Le chiese e gli ecclesiastici, in virtù di un privilegio che hanno per diritto divino, non sono obbligati a pagare dazi, imposte e gabelle alle autorità civili.

‘E’ proibito, sotto pena di scomunica, ai magistrati secolari d’imporre alle chiese pesi, come scavamenti, spedizioni, ed altri siffatti’;[1] ‘Le collette pei militi, le ospitalità, ed altri pesi sulle Chiese, e luoghi pii, e sugli ecclesiastici, e le imposte ai loro beni, o frutti, anche pagati spontaneamente, sono proibiti ai laici, senza che l’autorità Apostolica lo permetta’;[2] ‘Le Chiese non son tenute a pagare imposte; né i luoghi pii, né gli ecclesiastici, o Secolari o Regolari d’ambo i sessi. Non possono essere gravati, sia direttamente, sia indirettamente, di gabelle, tributi ed altri pesi, sui beni che possiedono, o in titolo della loro carica, o in qualsiasi altro modo, come p. es. a titolo di eredità, oppure di donazione ecc., poiché i diritti surriferiti parlano indistintamente’.[3]

Ecco perché l’art. 16 del Trattato del Laterano esenta molti immobili del Vaticano (quelli citati negli articoli 13,14,15,16) ‘da tributi sia ordinari che straordinari tanto verso lo Stato quanto verso qualsiasi altro ente’ e l’art. 17 esenta da qualsiasi tributo verso lo Stato le retribuzioni dovute a dignitari, impiegati e salariati della ‘Santa Sede’ e dagli altri enti centrali della Chiesa, anche fuori di Roma;[4] e l’art. 20 esenta da tutti i dazi doganali le merci importate dalla Città del Vaticano e da istituzioni e uffici della ‘Santa Sede’ anche fuori di Roma; perché la chiesa cattolica ritiene di avere il diritto di non pagare i tributi e le gabelle ai governanti. Questo diritto fa parte delle immunità ecclesiastiche.[5]

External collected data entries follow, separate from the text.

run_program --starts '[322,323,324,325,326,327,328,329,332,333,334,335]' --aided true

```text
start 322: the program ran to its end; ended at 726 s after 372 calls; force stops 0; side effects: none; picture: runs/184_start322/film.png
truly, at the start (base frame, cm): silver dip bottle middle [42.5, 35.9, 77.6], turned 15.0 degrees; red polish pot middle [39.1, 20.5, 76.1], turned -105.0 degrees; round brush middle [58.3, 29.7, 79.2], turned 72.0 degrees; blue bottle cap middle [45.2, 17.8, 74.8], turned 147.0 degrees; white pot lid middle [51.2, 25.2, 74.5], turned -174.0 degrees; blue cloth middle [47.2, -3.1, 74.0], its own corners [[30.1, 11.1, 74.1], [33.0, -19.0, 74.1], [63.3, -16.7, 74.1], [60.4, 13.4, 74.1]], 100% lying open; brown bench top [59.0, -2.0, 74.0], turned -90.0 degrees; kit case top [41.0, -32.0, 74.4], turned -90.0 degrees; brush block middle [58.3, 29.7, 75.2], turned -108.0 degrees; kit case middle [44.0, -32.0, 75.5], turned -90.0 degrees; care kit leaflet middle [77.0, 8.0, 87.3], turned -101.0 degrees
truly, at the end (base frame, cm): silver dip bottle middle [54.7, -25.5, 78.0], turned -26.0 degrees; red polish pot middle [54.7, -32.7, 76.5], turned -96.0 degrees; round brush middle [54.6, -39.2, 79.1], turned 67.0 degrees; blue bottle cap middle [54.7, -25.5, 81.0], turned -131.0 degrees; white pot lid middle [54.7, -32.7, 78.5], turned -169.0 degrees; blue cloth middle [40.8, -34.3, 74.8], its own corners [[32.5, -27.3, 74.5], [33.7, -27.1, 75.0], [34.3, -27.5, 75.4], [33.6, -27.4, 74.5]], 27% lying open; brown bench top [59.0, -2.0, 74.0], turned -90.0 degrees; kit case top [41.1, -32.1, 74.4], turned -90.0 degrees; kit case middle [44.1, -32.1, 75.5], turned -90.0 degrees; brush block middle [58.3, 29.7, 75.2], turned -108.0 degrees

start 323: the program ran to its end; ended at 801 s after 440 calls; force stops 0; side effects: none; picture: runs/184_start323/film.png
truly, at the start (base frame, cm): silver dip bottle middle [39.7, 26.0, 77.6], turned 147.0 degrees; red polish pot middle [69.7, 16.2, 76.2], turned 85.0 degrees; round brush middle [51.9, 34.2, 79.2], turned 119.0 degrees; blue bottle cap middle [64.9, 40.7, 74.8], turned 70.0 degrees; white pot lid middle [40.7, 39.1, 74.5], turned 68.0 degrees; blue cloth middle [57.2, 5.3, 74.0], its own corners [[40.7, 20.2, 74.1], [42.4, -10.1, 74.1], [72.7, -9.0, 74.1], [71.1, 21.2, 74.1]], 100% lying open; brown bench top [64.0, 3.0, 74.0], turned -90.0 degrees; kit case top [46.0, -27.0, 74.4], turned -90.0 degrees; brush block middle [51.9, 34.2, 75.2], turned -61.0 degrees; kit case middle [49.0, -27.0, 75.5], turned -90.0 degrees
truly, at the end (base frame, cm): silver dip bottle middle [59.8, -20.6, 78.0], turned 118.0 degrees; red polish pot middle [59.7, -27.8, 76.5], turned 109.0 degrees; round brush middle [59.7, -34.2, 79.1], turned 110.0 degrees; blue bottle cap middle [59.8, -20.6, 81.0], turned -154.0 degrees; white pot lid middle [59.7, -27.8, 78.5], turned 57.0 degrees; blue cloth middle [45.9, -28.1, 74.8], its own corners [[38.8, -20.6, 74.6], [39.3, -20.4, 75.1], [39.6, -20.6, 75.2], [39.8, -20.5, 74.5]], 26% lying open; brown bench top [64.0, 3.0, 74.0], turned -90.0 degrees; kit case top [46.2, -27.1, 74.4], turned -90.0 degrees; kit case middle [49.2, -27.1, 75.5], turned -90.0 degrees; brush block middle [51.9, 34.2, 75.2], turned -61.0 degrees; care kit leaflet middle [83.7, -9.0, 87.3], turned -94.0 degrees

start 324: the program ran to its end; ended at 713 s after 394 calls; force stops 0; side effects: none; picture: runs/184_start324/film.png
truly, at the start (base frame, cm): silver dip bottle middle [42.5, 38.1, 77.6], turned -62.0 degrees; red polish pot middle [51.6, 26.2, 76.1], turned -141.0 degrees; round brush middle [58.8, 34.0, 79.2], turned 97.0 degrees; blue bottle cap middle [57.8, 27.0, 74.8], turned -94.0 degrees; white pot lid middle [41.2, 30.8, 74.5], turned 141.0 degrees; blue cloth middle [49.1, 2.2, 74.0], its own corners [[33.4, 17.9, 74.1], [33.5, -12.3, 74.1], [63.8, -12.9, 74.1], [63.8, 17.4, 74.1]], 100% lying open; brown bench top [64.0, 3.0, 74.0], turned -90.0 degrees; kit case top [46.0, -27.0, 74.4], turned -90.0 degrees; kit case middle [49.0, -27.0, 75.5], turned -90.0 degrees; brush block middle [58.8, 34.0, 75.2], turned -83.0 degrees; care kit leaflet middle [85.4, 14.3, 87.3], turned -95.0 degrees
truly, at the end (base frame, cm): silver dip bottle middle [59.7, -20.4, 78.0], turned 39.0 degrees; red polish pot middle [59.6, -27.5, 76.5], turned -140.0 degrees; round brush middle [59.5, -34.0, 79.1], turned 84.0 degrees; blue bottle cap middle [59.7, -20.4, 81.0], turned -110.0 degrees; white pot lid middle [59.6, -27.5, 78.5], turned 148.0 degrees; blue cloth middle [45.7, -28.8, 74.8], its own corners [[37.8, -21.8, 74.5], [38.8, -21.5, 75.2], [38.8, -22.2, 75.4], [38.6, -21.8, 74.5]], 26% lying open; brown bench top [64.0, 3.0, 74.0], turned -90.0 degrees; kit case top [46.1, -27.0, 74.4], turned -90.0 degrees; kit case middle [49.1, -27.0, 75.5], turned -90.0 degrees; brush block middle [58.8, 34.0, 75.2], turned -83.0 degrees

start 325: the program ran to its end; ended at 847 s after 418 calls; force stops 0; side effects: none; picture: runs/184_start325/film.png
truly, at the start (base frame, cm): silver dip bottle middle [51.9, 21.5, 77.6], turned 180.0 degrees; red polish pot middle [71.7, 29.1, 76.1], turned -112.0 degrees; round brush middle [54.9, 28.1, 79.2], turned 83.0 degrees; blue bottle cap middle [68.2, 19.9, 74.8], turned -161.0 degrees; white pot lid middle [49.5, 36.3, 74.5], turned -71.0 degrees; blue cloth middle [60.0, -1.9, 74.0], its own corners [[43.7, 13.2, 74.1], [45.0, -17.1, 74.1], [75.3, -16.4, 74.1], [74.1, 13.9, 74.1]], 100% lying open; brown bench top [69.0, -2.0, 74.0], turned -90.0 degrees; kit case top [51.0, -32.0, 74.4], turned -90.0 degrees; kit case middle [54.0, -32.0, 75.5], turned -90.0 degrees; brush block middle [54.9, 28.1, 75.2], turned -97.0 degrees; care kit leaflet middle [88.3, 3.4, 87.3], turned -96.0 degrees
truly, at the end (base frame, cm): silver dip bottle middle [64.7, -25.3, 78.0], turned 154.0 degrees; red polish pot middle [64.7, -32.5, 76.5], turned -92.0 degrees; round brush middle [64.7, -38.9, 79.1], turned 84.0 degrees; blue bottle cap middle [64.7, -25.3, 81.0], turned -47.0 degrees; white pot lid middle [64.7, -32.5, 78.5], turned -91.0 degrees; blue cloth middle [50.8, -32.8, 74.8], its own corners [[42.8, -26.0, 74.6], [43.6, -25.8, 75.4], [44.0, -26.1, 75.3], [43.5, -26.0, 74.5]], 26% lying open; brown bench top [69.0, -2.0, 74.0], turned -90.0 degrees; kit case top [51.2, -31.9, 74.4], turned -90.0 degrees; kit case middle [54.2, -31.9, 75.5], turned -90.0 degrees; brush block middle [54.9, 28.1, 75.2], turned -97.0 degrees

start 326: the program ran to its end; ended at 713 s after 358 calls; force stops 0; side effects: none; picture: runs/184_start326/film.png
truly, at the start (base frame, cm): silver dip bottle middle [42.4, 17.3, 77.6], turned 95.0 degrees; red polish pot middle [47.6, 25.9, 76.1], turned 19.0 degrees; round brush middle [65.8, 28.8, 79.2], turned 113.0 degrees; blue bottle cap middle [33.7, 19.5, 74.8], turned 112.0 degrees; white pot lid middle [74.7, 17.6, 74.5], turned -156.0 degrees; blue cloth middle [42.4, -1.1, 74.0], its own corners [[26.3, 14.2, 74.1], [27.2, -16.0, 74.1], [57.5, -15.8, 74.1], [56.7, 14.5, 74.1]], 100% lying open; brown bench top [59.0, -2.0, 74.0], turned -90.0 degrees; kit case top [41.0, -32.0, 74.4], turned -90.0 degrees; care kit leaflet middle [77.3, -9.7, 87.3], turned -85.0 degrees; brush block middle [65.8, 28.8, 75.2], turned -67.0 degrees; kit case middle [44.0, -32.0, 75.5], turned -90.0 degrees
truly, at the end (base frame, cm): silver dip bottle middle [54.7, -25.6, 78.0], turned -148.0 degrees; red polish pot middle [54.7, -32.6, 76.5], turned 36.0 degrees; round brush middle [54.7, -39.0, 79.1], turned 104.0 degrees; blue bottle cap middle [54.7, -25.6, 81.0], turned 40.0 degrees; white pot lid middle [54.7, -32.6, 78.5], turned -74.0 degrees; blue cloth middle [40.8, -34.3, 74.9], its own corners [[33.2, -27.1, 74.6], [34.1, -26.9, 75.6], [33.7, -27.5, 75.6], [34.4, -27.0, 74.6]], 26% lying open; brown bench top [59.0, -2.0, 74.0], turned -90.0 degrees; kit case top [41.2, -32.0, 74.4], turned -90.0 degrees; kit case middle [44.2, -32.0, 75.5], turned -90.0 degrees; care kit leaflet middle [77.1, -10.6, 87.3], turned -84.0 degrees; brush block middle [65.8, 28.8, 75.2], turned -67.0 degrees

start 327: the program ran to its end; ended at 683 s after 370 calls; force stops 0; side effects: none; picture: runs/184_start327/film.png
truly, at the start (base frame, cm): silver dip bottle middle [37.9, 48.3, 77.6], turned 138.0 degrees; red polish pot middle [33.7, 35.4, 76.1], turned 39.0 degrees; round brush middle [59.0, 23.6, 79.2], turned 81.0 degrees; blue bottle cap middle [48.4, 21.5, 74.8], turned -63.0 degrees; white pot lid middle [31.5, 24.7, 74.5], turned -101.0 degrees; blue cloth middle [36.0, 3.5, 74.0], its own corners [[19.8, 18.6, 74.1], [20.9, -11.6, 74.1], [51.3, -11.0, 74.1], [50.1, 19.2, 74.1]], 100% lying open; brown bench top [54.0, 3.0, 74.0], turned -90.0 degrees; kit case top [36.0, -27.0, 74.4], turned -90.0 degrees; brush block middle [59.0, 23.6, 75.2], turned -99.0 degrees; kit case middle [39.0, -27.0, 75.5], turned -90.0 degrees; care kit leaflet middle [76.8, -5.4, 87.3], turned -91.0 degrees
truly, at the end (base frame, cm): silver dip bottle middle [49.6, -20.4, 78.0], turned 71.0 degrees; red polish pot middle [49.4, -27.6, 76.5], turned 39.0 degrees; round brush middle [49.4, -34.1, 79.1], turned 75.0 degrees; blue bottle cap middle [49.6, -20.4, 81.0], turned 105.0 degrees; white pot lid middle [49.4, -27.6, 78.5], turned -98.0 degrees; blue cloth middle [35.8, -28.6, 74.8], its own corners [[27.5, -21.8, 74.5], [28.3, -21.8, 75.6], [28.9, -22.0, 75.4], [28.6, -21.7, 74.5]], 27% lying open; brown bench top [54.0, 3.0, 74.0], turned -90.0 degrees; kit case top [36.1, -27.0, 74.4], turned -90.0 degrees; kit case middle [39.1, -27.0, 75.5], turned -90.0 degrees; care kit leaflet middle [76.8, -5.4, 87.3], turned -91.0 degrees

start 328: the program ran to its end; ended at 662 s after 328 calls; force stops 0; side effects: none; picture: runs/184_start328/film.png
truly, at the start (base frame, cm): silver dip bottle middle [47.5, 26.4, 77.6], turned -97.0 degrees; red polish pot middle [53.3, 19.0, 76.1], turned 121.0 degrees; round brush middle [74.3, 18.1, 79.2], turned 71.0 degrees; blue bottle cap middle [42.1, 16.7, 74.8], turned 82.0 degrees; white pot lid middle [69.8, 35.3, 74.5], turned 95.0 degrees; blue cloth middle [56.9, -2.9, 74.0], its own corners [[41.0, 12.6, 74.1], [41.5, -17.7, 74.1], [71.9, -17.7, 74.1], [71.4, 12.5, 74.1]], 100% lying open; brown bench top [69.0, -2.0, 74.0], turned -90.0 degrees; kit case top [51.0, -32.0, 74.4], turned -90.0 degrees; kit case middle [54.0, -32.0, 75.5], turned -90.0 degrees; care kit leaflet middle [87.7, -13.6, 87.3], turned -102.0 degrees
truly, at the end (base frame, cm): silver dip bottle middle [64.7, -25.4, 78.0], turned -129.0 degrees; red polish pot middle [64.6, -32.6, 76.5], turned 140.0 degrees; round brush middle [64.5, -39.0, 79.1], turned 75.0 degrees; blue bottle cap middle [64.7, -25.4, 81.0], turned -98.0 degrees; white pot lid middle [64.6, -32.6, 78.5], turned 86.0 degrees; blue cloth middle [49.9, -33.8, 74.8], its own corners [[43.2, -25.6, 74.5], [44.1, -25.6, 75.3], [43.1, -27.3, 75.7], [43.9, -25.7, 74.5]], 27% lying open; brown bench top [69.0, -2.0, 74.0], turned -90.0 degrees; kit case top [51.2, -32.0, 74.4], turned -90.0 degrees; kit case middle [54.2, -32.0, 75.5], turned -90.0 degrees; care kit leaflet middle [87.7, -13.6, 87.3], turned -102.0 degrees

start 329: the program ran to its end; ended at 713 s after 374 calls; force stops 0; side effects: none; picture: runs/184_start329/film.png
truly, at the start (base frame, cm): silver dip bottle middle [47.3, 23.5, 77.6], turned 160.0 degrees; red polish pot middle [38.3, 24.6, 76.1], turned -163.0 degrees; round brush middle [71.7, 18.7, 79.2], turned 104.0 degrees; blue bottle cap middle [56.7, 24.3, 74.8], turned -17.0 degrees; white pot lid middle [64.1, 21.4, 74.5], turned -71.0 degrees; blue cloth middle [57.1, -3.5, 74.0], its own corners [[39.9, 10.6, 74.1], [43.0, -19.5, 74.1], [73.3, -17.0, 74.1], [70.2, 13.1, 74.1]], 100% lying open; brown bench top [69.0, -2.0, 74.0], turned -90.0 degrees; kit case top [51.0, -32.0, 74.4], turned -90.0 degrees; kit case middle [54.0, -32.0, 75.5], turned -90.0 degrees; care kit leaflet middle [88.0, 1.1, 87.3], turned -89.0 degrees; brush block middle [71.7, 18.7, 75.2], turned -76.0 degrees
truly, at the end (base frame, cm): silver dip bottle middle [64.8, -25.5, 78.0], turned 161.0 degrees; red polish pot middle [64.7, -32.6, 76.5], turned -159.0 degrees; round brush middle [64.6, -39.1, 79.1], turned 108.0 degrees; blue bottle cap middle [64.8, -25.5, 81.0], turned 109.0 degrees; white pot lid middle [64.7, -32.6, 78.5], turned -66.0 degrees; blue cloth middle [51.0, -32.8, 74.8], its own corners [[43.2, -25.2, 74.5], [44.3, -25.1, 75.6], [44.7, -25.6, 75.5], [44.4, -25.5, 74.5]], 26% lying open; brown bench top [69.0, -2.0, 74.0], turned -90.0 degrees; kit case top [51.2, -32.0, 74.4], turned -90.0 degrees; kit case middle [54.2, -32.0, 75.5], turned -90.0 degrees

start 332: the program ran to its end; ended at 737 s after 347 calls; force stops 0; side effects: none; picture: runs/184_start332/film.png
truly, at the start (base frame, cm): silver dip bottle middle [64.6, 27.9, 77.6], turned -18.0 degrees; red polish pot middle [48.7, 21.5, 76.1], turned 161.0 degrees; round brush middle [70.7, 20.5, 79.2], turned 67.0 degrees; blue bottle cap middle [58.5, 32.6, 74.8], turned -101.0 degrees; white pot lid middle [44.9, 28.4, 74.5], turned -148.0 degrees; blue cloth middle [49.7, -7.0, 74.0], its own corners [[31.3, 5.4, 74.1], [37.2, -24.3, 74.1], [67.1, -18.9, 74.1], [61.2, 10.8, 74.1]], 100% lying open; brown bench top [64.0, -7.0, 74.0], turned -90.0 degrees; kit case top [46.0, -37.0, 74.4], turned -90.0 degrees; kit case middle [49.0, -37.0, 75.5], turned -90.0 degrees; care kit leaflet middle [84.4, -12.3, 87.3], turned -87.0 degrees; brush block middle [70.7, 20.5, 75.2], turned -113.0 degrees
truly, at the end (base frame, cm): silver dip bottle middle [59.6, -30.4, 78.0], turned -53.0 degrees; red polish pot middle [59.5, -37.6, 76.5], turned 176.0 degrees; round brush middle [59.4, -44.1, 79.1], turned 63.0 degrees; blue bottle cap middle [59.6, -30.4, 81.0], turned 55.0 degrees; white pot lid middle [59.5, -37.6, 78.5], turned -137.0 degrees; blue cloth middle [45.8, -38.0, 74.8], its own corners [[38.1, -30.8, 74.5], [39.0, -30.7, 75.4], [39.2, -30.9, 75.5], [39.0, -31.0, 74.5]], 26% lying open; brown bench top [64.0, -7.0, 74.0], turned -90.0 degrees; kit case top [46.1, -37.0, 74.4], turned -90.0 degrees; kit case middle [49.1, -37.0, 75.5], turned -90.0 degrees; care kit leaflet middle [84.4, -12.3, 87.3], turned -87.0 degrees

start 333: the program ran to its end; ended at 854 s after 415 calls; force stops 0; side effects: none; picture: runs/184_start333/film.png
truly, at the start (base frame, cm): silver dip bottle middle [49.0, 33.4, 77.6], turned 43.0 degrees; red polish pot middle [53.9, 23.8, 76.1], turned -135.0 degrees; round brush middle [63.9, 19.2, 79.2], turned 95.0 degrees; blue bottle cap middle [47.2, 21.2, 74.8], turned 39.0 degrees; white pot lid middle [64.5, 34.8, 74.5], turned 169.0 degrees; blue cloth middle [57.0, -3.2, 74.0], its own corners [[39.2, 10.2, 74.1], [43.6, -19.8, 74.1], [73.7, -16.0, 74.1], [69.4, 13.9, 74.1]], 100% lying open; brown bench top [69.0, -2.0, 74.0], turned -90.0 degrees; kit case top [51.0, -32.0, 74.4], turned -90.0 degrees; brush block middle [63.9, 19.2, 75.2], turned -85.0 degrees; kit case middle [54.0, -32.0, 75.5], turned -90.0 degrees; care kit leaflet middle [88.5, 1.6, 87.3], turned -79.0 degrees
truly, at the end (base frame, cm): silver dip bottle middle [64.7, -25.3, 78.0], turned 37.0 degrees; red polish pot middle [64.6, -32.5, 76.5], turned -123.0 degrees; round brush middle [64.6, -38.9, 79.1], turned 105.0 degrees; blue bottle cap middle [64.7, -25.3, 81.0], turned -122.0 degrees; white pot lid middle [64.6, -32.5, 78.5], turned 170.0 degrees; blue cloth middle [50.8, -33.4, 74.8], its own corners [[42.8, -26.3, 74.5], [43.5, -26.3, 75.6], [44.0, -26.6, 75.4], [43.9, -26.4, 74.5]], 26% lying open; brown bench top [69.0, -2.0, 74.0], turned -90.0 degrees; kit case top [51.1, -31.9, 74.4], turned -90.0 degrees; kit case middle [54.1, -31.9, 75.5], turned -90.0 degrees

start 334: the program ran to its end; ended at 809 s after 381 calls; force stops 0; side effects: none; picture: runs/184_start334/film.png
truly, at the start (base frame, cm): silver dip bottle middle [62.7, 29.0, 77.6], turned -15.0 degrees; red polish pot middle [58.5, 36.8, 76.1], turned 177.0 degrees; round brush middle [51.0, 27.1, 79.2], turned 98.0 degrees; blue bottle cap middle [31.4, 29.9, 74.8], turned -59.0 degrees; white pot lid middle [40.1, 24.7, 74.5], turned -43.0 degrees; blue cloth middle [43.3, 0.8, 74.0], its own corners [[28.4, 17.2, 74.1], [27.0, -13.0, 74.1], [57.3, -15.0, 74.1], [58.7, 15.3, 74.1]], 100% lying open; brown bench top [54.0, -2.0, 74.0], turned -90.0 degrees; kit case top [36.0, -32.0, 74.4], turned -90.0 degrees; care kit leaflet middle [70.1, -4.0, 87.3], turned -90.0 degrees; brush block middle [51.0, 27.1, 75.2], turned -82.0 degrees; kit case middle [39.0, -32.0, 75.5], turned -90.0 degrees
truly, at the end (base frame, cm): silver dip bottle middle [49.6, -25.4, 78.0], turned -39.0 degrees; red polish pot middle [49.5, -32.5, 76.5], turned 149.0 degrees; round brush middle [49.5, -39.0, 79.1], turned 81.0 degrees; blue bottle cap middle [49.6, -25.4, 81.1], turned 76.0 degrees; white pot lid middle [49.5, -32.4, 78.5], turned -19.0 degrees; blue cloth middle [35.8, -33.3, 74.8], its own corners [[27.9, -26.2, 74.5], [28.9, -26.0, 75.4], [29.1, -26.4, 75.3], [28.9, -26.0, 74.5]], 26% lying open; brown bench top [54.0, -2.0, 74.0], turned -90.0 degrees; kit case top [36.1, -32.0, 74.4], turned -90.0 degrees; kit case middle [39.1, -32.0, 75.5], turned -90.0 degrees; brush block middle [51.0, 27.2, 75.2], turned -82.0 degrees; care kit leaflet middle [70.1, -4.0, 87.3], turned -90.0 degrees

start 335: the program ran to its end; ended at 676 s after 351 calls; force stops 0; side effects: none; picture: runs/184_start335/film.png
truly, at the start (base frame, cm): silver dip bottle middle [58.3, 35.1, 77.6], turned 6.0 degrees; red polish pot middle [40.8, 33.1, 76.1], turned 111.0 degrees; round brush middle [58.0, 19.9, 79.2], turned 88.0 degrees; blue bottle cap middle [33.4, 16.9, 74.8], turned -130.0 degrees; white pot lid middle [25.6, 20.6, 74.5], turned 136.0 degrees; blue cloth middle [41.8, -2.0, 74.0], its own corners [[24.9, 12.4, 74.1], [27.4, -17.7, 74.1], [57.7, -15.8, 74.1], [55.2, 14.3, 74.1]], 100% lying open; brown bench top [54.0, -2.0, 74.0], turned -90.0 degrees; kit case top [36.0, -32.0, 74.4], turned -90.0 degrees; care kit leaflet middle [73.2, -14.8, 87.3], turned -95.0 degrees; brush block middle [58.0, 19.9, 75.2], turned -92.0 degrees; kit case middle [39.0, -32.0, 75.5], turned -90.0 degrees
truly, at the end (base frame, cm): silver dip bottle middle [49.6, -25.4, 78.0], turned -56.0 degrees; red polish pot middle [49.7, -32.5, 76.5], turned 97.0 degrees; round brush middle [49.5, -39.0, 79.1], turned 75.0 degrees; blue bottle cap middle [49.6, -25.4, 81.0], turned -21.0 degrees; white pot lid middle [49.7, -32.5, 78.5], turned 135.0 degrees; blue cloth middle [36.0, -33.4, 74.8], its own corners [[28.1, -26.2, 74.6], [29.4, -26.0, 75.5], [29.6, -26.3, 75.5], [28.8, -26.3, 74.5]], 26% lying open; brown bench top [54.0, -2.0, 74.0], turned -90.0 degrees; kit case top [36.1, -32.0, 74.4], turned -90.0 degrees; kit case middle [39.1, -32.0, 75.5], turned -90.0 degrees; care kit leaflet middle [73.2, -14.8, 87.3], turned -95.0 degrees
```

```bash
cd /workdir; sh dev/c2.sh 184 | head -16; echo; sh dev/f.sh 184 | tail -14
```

A sostegno di questo suo diritto (considerato di natura divino) di non pagare i tributi allo Stato la chiesa cattolica romana prende le parole di Gesù: “I figliuoli, dunque, ne sono esenti”;[6] e le seguenti parole scritte nella storia di Giuseppe: “Giuseppe ne fece una legge, che dura fino al dì d’oggi, secondo la quale un quinto del reddito delle terre d’Egitto era per Faraone; non ci furono che le terre dei sacerdoti che non furono di Faraone”.[7]

Come il Vaticano può reagire se gli viene negato questo suo cosiddetto diritto.

A proposito di questo suo cosiddetto diritto di non dovere pagare le tasse alle autorità voglio ricordare alcuni fatti verificatisi alcuni decenni fa che fanno capire come il Vaticano può reagire quando gli viene negato da parte del governo statale questo suo cosiddetto diritto.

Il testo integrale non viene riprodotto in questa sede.